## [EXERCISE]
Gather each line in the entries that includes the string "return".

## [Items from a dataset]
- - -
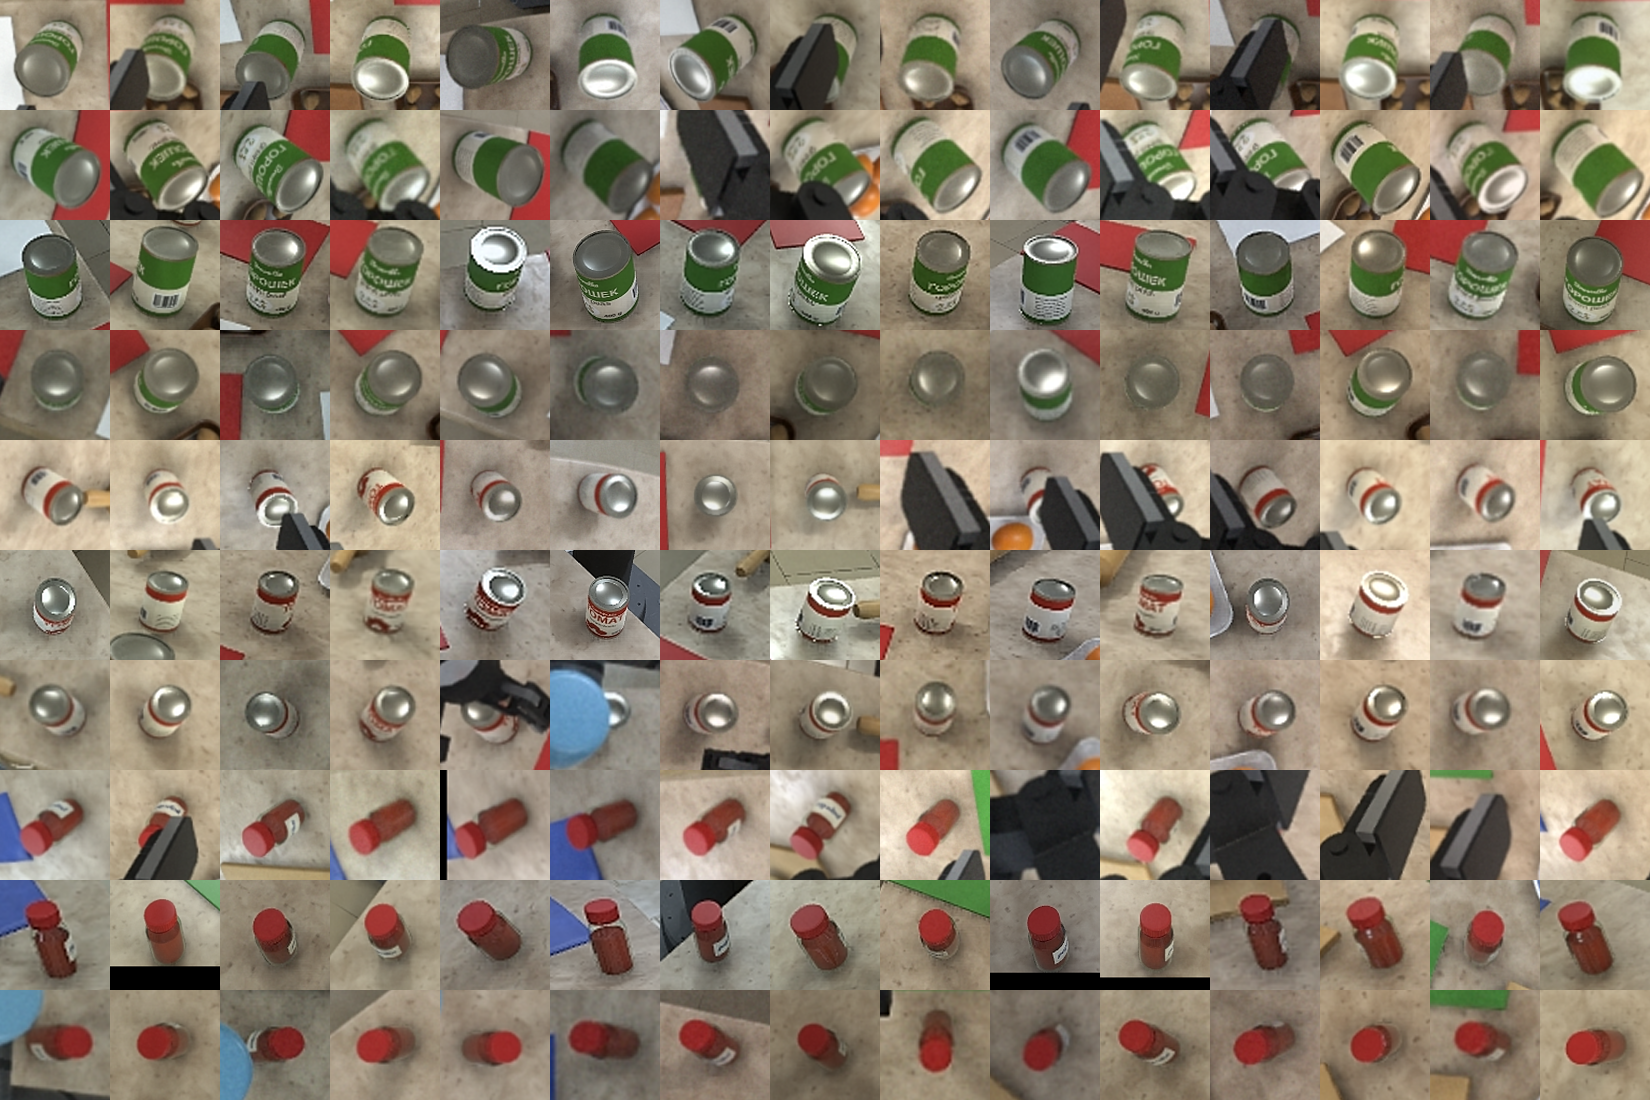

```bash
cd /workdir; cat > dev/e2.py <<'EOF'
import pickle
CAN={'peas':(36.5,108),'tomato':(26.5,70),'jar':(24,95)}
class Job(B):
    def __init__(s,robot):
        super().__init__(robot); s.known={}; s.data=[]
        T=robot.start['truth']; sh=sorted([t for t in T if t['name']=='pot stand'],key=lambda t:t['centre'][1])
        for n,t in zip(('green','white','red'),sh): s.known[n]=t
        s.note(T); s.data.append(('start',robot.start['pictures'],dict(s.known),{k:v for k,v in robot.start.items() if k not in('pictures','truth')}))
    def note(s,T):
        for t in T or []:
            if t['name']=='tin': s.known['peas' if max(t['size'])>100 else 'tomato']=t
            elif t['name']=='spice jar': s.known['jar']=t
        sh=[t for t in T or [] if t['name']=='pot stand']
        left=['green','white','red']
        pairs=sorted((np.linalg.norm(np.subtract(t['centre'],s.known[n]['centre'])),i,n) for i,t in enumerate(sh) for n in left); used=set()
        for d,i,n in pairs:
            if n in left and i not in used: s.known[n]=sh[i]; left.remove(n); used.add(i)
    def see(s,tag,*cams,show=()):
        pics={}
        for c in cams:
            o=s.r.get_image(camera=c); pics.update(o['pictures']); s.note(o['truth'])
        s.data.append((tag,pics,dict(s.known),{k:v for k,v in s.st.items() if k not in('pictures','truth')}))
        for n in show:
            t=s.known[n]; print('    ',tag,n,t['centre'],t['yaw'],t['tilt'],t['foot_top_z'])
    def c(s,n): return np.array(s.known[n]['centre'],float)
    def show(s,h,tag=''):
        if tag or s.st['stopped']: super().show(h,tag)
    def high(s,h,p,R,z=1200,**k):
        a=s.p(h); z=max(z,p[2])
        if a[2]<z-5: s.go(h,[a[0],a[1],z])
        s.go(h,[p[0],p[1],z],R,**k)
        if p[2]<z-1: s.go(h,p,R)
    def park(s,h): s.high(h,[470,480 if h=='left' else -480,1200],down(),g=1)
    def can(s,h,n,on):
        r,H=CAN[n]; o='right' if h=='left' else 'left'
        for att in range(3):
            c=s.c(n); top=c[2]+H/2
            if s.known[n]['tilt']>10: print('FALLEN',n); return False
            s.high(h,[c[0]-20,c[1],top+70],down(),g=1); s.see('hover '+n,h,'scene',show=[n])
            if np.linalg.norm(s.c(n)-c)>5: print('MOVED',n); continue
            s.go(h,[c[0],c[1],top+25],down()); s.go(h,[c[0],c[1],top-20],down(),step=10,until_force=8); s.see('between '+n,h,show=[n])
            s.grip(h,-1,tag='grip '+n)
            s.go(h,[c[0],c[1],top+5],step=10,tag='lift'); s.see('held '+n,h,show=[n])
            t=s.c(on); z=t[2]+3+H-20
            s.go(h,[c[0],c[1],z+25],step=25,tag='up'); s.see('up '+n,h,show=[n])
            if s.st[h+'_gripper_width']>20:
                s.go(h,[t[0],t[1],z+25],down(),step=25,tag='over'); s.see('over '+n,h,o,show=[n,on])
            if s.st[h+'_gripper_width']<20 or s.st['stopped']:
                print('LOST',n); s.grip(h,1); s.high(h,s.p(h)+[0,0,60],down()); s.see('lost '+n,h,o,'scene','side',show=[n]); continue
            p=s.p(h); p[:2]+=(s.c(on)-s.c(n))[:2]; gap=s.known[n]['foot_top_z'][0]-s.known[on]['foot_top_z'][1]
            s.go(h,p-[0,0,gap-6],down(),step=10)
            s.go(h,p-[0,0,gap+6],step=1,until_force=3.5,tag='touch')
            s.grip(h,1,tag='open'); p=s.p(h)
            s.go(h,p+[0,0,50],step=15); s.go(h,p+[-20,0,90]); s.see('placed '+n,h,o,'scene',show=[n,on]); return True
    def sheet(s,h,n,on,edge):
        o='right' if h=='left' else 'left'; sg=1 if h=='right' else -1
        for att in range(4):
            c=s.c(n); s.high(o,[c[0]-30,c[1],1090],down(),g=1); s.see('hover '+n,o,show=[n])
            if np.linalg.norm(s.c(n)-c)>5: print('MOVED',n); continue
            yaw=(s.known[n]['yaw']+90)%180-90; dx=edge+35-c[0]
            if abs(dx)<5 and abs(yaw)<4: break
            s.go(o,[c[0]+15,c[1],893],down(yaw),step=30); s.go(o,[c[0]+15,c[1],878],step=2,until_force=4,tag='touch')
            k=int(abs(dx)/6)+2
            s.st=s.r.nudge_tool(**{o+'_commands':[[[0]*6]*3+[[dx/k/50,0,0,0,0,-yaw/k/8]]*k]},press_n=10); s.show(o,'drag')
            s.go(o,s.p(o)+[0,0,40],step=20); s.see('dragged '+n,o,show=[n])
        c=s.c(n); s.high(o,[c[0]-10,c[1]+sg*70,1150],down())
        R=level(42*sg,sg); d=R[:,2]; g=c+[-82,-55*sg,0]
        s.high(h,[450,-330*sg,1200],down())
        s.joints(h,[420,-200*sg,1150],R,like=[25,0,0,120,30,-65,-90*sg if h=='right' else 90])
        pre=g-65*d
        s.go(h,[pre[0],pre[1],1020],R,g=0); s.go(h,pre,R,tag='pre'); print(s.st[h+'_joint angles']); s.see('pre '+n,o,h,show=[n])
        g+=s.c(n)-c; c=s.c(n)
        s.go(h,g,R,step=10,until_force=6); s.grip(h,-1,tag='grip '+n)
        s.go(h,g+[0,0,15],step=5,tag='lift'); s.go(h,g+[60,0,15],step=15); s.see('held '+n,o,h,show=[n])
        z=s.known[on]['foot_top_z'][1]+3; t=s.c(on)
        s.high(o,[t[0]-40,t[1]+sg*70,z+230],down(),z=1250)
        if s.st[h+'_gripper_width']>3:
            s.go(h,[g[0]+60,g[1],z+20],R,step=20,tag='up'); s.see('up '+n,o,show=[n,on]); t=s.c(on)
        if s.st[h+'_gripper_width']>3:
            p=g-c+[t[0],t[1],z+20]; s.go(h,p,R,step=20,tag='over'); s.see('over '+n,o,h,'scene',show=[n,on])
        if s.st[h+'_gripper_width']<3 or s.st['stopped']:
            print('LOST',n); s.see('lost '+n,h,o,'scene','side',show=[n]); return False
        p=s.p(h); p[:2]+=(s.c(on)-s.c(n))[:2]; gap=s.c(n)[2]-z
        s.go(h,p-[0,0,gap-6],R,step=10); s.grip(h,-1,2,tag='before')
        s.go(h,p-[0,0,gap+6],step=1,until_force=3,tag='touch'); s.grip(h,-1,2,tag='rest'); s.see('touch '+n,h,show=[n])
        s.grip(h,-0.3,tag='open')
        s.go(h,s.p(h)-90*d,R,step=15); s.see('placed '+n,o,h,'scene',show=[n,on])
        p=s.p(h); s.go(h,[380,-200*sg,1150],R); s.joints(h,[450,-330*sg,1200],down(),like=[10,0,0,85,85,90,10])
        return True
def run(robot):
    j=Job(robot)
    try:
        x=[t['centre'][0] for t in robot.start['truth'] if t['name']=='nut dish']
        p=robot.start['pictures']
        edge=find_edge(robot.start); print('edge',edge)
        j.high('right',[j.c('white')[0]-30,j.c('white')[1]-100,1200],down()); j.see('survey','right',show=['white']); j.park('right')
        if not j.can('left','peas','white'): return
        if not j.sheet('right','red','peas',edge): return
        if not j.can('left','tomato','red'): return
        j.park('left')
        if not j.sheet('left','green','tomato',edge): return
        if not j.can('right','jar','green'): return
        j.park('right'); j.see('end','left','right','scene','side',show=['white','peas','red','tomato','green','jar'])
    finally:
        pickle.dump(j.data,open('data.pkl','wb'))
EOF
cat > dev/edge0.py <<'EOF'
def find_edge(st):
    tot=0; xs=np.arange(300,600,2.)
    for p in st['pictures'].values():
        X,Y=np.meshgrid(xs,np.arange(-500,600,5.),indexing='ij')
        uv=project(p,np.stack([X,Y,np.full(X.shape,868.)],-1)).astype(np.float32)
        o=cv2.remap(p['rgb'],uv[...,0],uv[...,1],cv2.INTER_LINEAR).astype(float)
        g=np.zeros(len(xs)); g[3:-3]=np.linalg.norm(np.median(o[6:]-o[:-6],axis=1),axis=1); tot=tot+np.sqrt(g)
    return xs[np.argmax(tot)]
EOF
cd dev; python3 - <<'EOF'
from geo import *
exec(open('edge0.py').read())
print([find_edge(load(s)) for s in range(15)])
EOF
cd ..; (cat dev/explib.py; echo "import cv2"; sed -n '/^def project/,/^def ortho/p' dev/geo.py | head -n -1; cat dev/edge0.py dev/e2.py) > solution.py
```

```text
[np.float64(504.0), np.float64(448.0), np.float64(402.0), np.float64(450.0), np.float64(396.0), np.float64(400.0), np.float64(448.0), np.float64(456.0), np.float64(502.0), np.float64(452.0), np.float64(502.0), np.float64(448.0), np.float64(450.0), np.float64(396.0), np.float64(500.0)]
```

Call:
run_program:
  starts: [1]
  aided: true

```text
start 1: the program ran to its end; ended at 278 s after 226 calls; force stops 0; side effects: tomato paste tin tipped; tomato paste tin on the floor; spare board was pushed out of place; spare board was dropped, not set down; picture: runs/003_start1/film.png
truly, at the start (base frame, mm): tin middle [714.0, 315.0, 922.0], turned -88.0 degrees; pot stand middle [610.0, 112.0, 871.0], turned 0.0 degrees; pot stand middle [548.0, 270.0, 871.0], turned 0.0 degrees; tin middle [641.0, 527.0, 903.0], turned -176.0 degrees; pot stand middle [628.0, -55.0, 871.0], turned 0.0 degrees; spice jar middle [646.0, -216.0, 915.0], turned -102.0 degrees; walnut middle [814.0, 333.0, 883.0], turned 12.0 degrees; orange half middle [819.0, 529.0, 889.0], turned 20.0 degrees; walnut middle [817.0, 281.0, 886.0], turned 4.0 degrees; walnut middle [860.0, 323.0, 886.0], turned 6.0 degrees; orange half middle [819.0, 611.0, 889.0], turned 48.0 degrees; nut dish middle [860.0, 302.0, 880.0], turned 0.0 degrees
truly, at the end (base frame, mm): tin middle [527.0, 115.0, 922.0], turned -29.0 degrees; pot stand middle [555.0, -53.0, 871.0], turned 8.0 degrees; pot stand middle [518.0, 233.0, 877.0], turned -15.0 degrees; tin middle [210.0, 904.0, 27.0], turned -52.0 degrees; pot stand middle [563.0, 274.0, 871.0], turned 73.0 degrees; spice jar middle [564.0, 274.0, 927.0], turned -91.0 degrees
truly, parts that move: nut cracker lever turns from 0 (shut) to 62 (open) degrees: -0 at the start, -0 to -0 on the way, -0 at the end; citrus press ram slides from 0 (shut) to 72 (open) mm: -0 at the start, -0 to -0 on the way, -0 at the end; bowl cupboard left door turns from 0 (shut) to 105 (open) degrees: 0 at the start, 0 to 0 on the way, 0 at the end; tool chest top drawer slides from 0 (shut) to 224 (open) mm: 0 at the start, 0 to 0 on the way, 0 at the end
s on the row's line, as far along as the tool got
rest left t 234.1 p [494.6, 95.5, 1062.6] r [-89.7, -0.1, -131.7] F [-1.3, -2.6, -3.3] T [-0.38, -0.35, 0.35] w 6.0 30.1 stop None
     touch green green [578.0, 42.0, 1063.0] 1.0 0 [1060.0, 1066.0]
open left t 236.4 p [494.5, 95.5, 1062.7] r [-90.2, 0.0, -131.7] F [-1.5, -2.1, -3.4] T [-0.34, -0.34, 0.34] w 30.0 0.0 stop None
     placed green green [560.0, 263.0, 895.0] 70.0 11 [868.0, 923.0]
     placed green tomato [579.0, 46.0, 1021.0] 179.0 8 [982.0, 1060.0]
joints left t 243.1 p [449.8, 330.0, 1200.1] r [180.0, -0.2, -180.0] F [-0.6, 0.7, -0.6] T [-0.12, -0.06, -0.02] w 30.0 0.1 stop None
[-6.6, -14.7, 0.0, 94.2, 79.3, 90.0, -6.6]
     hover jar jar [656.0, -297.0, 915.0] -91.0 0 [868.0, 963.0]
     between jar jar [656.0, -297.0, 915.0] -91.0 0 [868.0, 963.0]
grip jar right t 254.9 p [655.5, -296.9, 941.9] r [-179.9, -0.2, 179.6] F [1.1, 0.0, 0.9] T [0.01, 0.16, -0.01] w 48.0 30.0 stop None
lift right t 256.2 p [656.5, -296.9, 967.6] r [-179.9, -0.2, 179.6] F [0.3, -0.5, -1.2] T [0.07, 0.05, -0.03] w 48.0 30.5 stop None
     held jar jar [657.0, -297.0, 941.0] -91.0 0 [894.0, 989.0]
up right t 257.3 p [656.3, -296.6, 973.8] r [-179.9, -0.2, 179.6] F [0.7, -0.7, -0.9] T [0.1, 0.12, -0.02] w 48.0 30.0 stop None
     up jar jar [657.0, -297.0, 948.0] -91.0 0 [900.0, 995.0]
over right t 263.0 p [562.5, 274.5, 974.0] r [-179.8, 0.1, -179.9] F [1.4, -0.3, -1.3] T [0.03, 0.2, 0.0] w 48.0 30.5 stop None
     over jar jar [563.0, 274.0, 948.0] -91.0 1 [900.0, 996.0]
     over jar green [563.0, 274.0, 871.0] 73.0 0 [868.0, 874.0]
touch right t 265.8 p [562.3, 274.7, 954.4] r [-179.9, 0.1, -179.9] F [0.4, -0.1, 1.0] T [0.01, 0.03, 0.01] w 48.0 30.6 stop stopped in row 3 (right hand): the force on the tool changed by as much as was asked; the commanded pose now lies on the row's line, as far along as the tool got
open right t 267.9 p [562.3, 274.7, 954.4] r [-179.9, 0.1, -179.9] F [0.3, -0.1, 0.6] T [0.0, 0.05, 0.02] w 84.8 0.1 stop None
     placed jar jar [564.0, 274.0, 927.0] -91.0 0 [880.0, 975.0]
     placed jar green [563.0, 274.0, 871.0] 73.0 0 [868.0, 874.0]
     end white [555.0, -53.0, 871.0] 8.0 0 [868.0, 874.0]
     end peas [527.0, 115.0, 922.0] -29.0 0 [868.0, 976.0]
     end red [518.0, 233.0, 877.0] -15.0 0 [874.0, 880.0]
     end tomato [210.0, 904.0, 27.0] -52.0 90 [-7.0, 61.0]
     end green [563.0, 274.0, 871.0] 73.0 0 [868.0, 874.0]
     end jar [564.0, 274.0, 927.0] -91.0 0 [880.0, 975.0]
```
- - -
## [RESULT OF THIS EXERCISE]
    def c(s,n): return np.array(s.known[n]['centre'],float)
            if s.known[n]['tilt']>10: print('FALLEN',n); return False
            s.go(h,p+[0,0,50],step=15); s.go(h,p+[-20,0,90]); s.see('placed '+n,h,o,'scene',show=[n,on]); return True
            print('LOST',n); s.see('lost '+n,h,o,'scene','side',show=[n]); return False
        return True
        if not j.can('left','peas','white'): return
        if not j.sheet('right','red','peas',edge): return
        if not j.can('left','tomato','red'): return
        if not j.sheet('left','green','tomato',edge): return
        if not j.can('right','jar','green'): return
    return xs[np.argmax(tot)]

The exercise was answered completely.